Keywords: Biomarkers, Kurdistan, Rock-Eval, Sargelu Formation, Thermal Maturity

1. INTRODUCTION

The Sargelu Formation was first described by Wetzel in Bellen et al., 1959 at Surdash Anticline, Sulaimaniyah district, located in northern Iraq, in High Folded Zone area. The age of the formation determined most Upper Liassic to the Bathonian age (Bellen et al., 1959). The formation is well-known as potential source rock and is the main hydrocarbon charge for the Jurassic and Cretaceous reservoirs (Jassim and Al-Gailani, 2006, Aqrawi et al., 2010). The Sargelu Formation has rather uniform lithological setting that encountered and consists of streaks of thin black chert within black papery shale, dolomitic limestone and thin-bedded black bituminous limestone (Bellen et al., 1959).
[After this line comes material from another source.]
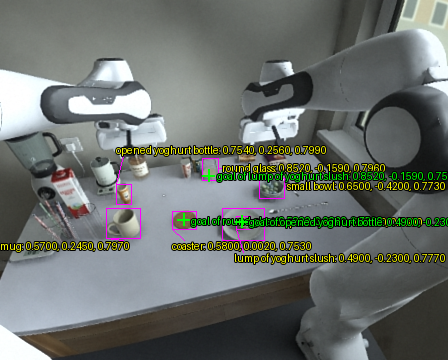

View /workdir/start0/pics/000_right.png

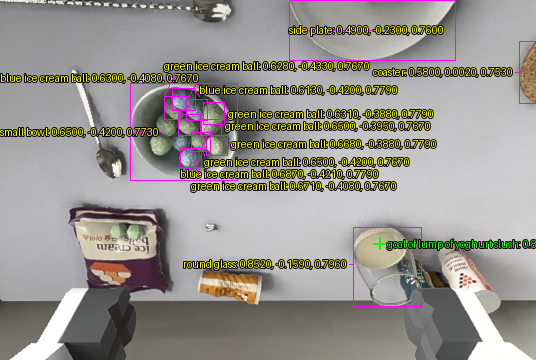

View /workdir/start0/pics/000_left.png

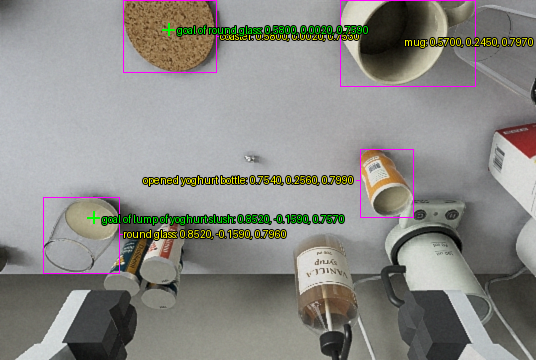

The lithological composition of the Sargelu Formation is nearly same composition in the outcrops and subsurface (wells) along the whole area (Buday, 1980). The thickness of the formation in the outcrops can be 20–125 m in the High Folded and Imbricated Zones (115 m in its type locality section). However, in the subsurface sections, it is between 250 and 500 m in the Foothill and Mesopotamian Zones (Unstable Shelf) (Ditmar et al., 1971).

The Late Triassic - Early Jurassic was the time of opening the Neo-Tethys (Dercourt et al., 1986). Iraqi Unstable Shelf changed to a deep-sea environment due to the Neo-Tethys opening and subsidence of the Unstable Arabian Shield (Numan, 1997). Marouf (1999) believes that due to the cooling of the adjacent oceanic crust that results crustal under loading, there was increasing in the deepening and subsidence of the basin to Eastward. There was a major change in depositional setting, and climate pattern occurred during the Middle Jurassic. There were rare evaporates deposition and more humid climate (Murris, 1980). Liassic sedimentary basins had changed to euxinic basins, and the sedimentation setting became more uniform (Buday, 1980).

In Iraq, the Sargelu and Muhaiwir formations represent the Middle Jurassic [Figure 1]. The Sargelu Formation has a broad geological distribution in Iraq, and the depositional basin was NW-SE trends (Balaky, 2004). The western edge shoreline of the basin was represented by the Rutba-Jazeera Zone, and the eastern shoreline with the zone of western Iran, Sanandaj-Sirjan Block (Jassim and Karim, 1984). The Sargelu Formation geographic distribution extends toward southeastern Iraq, Kuwait, and southwestern Iran in Lurestan zone and partly Khuzestan region from Geosyncline of Zagros (Darvichzada, 1992). The main aim of this study is to address the source rock potential and lateral changes in thermal maturity of organic matter (OM) of the Sargelu Formation in the selected sections as following: (1) Banik village near Zakho Town, (2) Barsarin village near Rowanduz, Balak, and (3) Walasimt village near Said Sadiq Town. According to the Iraqi Tectonic Division (Jassim and Buday, 2006), these sections are within the Imbricated (Balambo - Tanjero) and High Folded Zones [Figure 2].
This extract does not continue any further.